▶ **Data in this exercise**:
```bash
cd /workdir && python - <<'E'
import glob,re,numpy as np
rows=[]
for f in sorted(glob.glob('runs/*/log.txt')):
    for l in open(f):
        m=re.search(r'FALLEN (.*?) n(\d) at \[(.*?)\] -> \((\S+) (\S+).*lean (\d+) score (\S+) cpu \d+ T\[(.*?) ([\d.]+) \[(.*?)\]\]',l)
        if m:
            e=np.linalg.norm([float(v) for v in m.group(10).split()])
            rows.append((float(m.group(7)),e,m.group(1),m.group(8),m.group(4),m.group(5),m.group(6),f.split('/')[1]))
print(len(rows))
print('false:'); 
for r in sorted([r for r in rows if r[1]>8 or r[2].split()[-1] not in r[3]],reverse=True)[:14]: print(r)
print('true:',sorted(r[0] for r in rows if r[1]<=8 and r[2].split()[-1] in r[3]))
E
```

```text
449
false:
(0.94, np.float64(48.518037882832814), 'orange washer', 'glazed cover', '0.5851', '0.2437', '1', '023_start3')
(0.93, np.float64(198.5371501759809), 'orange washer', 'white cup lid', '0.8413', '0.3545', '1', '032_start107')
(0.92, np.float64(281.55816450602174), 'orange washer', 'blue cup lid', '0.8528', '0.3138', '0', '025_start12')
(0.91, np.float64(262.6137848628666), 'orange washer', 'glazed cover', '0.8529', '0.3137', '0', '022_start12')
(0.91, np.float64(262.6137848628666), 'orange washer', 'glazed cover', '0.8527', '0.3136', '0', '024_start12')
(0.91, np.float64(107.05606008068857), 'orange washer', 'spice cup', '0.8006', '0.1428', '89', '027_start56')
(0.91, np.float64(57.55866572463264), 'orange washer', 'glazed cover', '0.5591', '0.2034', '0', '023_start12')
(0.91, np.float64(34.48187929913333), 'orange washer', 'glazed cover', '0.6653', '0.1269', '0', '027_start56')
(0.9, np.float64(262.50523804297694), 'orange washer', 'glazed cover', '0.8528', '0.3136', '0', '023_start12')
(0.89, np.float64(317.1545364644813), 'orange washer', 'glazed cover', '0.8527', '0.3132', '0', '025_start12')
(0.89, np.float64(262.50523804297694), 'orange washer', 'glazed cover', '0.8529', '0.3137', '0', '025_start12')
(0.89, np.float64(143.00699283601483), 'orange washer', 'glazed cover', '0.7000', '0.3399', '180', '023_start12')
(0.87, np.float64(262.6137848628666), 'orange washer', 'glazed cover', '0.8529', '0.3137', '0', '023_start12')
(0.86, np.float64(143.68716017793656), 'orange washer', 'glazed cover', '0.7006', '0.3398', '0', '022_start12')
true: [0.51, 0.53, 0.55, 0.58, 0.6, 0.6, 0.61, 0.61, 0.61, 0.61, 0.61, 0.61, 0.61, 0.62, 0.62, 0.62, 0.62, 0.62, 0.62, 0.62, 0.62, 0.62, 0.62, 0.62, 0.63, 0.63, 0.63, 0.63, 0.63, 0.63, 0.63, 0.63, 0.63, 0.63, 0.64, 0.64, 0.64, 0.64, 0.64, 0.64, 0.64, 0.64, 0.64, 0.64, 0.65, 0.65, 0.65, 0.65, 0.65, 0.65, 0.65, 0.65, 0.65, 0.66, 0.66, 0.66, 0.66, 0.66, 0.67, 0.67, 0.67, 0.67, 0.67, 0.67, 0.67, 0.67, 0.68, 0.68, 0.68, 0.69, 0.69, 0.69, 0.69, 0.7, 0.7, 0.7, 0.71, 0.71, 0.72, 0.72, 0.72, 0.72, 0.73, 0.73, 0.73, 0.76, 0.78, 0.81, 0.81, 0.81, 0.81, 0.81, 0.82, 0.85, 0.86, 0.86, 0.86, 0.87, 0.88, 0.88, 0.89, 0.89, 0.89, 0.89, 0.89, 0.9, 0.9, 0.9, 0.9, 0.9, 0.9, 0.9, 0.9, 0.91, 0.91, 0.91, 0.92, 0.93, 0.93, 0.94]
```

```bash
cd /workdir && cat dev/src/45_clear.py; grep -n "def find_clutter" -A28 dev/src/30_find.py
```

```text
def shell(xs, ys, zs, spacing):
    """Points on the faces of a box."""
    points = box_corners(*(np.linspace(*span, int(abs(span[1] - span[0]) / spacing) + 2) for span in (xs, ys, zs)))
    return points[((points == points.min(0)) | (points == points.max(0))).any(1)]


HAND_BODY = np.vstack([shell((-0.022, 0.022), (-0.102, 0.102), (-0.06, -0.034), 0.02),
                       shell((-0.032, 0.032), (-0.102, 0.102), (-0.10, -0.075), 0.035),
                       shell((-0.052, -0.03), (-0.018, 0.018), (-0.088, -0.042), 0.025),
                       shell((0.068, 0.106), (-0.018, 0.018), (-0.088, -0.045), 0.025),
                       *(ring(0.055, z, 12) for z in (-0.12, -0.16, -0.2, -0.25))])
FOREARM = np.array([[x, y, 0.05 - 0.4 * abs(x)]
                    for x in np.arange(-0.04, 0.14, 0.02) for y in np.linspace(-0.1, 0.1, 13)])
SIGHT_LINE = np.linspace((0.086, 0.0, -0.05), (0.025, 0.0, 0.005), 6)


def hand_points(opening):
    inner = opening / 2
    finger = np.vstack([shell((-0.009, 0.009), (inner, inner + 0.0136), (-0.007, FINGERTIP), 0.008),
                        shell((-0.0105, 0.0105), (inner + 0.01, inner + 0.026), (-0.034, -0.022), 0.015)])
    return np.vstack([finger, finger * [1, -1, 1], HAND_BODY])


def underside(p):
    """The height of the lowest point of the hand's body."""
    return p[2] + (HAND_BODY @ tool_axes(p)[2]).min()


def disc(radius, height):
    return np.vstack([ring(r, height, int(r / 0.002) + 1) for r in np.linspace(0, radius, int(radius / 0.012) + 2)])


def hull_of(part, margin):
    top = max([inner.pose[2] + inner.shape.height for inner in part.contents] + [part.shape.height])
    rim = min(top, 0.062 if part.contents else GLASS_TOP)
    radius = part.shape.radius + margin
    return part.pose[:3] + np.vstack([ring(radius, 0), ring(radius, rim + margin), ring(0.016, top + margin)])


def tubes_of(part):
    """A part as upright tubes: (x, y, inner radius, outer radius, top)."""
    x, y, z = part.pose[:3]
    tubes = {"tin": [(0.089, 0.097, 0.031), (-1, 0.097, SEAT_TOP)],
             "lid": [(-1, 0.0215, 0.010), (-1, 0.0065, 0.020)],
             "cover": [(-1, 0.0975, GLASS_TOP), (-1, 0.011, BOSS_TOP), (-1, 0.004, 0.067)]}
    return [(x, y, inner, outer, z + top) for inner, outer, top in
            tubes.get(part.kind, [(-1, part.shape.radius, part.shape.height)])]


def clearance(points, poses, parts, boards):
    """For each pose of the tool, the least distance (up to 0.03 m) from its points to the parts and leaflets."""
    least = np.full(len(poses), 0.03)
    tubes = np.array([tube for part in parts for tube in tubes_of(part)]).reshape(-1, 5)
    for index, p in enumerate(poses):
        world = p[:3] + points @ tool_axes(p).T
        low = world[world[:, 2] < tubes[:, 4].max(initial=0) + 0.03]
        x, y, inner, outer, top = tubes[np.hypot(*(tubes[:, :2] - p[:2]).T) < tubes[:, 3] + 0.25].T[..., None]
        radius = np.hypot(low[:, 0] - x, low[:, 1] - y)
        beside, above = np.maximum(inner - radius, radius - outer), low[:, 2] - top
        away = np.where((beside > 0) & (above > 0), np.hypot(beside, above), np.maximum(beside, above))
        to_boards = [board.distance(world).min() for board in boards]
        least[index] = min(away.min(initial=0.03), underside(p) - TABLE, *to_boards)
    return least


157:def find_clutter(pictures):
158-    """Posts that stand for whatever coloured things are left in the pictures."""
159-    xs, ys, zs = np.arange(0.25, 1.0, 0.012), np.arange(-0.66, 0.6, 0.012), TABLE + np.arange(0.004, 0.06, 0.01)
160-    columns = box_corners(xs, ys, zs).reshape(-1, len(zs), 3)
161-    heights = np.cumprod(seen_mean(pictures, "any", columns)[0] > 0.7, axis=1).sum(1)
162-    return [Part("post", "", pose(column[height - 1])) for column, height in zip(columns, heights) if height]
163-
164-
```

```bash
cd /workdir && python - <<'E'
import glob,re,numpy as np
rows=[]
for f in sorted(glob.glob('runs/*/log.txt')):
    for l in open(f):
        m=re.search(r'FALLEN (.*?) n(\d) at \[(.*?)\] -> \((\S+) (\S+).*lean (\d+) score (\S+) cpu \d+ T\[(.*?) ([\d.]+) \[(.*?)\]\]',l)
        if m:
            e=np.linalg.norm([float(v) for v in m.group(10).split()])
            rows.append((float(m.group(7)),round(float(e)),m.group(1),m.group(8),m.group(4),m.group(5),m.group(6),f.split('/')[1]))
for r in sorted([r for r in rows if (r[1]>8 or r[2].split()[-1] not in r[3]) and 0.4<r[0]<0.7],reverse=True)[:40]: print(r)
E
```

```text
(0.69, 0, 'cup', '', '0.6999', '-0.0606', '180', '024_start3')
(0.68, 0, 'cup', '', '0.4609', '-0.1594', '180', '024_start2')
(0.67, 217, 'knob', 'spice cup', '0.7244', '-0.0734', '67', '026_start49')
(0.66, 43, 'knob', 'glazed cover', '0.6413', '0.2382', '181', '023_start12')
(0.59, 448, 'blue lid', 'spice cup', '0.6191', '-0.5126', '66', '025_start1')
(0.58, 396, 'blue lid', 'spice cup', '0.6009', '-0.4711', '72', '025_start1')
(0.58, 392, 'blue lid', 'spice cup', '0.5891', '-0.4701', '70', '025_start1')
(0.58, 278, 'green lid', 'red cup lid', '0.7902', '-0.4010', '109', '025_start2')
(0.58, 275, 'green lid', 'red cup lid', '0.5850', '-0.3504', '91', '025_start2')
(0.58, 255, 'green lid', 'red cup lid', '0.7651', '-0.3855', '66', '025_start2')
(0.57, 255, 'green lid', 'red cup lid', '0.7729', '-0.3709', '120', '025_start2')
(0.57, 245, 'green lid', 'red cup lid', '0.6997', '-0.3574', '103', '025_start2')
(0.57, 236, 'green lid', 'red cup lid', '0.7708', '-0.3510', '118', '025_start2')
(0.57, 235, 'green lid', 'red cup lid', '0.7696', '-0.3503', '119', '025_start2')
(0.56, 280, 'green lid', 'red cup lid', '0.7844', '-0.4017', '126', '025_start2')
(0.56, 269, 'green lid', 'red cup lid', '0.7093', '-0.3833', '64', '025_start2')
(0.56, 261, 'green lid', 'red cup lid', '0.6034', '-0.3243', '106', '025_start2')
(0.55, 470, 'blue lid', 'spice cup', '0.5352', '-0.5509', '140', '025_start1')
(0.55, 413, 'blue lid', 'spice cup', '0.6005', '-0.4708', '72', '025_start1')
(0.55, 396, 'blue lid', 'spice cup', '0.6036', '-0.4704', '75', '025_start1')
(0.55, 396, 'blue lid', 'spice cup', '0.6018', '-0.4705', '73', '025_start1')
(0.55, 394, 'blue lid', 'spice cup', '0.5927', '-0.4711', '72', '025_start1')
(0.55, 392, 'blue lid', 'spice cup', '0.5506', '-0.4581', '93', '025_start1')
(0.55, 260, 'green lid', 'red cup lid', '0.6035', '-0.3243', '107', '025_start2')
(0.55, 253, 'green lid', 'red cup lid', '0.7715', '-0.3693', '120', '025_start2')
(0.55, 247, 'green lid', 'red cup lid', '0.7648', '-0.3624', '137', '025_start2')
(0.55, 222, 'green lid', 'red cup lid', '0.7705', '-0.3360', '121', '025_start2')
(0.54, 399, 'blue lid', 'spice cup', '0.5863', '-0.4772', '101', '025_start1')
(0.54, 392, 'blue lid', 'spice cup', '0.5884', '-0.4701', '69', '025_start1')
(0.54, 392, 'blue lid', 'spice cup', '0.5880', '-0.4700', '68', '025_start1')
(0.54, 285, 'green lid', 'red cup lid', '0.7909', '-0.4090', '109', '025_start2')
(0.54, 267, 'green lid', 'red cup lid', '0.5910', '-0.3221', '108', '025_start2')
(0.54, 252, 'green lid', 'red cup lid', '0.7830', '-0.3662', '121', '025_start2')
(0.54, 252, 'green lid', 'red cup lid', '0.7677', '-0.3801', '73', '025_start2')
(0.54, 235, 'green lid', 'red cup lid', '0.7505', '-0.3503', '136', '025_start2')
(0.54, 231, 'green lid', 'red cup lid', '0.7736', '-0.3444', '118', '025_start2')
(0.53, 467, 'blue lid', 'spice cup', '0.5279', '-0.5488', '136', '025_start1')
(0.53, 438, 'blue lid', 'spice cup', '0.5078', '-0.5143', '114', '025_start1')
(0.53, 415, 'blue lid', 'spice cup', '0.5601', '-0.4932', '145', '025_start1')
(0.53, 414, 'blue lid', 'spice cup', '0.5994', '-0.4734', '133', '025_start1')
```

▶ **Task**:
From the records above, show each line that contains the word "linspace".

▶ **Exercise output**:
    points = box_corners(*(np.linspace(*span, int(abs(span[1] - span[0]) / spacing) + 2) for span in (xs, ys, zs)))
                    for x in np.arange(-0.04, 0.14, 0.02) for y in np.linspace(-0.1, 0.1, 13)])
SIGHT_LINE = np.linspace((0.086, 0.0, -0.05), (0.025, 0.0, 0.005), 6)
    return np.vstack([ring(r, height, int(r / 0.002) + 1) for r in np.linspace(0, radius, int(radius / 0.012) + 2)])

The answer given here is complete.